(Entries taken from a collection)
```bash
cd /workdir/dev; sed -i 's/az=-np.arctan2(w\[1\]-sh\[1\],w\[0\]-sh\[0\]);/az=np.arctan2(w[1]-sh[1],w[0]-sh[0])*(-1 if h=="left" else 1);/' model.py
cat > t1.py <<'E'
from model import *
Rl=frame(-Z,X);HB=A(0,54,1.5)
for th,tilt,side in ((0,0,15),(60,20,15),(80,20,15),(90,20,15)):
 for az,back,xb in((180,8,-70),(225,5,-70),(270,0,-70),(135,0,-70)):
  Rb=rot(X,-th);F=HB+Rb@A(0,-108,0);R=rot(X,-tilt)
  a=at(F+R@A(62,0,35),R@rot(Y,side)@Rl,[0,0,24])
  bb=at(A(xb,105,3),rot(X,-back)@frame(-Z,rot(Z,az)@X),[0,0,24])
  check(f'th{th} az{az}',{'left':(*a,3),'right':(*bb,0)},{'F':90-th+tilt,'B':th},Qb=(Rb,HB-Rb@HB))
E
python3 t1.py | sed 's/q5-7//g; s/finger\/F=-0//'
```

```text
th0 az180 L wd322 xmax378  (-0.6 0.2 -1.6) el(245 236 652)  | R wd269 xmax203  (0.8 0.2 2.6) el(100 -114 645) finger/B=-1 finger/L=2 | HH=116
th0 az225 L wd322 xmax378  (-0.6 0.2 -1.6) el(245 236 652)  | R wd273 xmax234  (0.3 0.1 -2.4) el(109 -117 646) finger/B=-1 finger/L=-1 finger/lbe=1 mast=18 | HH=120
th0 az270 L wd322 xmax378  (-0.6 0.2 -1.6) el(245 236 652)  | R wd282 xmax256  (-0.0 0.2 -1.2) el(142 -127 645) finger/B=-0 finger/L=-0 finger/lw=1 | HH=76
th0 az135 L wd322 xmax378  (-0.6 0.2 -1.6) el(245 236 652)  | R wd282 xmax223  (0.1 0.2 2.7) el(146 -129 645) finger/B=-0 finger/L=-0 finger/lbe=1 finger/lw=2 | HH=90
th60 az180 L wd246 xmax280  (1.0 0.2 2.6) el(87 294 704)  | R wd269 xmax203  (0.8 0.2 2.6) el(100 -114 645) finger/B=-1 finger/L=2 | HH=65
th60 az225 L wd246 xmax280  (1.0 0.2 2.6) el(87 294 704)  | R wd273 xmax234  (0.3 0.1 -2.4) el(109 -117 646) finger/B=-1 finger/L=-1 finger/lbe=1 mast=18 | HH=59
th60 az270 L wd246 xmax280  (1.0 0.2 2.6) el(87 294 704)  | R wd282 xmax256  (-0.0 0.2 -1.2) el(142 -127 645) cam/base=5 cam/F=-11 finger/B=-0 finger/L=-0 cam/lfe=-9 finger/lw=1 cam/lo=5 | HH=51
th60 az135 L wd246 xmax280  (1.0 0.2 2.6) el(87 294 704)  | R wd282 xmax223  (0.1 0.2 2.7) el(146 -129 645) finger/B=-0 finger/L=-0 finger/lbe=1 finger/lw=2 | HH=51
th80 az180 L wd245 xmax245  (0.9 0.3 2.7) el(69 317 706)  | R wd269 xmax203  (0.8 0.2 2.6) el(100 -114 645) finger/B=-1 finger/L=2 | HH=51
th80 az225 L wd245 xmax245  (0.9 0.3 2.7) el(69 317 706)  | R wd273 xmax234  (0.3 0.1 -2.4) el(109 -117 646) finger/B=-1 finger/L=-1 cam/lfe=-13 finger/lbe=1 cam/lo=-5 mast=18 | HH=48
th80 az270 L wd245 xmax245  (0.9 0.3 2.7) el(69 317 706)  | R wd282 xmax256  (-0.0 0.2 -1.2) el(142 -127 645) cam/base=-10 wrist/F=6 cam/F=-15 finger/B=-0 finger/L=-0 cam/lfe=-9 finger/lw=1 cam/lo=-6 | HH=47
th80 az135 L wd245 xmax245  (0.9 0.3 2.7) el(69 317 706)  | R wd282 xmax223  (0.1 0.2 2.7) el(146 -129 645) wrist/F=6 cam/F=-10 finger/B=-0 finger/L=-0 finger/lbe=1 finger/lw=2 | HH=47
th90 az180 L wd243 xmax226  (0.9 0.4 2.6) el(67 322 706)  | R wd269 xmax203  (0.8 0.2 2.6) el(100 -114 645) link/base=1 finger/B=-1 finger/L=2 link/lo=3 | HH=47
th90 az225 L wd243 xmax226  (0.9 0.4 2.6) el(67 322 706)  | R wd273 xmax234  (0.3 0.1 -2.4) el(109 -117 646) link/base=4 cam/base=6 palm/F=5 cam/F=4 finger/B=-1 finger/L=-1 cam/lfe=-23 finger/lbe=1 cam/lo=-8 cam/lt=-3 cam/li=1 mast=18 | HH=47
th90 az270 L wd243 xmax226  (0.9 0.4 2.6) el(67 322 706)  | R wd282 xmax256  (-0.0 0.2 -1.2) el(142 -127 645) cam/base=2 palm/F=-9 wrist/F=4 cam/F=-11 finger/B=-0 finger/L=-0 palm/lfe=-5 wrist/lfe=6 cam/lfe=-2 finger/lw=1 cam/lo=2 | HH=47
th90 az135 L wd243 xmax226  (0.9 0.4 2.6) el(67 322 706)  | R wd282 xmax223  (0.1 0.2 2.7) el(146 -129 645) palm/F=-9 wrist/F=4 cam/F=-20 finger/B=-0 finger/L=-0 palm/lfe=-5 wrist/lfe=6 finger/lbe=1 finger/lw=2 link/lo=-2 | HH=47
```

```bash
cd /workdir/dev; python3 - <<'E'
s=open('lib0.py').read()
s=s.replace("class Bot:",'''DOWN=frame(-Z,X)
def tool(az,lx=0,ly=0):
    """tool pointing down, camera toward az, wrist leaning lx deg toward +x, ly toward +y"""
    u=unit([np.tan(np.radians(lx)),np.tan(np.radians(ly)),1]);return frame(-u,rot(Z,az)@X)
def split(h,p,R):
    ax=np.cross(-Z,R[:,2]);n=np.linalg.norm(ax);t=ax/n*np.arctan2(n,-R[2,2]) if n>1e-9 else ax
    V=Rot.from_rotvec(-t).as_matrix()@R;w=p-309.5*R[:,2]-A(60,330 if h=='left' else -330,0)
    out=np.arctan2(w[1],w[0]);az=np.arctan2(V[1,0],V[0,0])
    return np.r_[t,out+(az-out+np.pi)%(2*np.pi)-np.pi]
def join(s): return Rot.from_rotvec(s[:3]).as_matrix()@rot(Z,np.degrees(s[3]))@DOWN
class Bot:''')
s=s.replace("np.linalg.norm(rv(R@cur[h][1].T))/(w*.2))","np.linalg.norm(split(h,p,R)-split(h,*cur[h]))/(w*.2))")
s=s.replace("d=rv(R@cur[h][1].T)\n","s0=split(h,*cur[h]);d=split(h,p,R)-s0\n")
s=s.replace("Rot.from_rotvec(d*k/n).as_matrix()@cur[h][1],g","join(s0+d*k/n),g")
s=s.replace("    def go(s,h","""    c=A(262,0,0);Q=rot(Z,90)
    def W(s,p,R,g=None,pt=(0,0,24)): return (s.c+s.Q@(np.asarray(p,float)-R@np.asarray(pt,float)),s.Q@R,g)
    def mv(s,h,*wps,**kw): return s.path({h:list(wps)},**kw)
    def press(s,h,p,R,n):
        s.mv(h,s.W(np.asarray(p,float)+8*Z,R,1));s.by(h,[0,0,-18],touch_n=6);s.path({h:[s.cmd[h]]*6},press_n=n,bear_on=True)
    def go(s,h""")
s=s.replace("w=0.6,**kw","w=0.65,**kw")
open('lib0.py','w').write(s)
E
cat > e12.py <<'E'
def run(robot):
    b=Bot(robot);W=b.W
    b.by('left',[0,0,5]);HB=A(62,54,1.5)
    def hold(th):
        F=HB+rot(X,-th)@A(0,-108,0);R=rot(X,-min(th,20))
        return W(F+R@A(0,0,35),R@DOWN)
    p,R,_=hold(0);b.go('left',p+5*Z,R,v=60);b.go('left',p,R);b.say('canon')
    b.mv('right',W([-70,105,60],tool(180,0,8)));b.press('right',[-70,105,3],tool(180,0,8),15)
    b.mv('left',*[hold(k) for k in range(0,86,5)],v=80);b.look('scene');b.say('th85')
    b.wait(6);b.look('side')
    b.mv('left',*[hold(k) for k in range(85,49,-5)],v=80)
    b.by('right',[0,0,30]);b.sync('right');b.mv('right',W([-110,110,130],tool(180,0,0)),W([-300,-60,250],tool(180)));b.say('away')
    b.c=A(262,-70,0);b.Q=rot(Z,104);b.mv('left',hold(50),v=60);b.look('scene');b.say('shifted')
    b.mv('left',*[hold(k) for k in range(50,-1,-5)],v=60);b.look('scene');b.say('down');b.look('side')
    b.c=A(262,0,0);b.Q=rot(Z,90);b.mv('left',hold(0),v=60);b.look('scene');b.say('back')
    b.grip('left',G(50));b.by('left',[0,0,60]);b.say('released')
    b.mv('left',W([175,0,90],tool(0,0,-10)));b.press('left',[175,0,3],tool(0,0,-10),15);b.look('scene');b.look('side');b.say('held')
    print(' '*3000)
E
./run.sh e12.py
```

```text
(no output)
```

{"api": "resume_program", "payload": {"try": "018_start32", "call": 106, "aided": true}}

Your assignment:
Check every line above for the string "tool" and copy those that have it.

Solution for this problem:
def tool(az,lx=0,ly=0):
    """tool pointing down, camera toward az, wrist leaning lx deg toward +x, ly toward +y"""
    b.mv('right',W([-70,105,60],tool(180,0,8)));b.press('right',[-70,105,3],tool(180,0,8),15)
    b.by('right',[0,0,30]);b.sync('right');b.mv('right',W([-110,110,130],tool(180,0,0)),W([-300,-60,250],tool(180)));b.say('away')
    b.mv('left',W([175,0,90],tool(0,0,-10)));b.press('left',[175,0,3],tool(0,0,-10),15);b.look('scene');b.look('side');b.say('held')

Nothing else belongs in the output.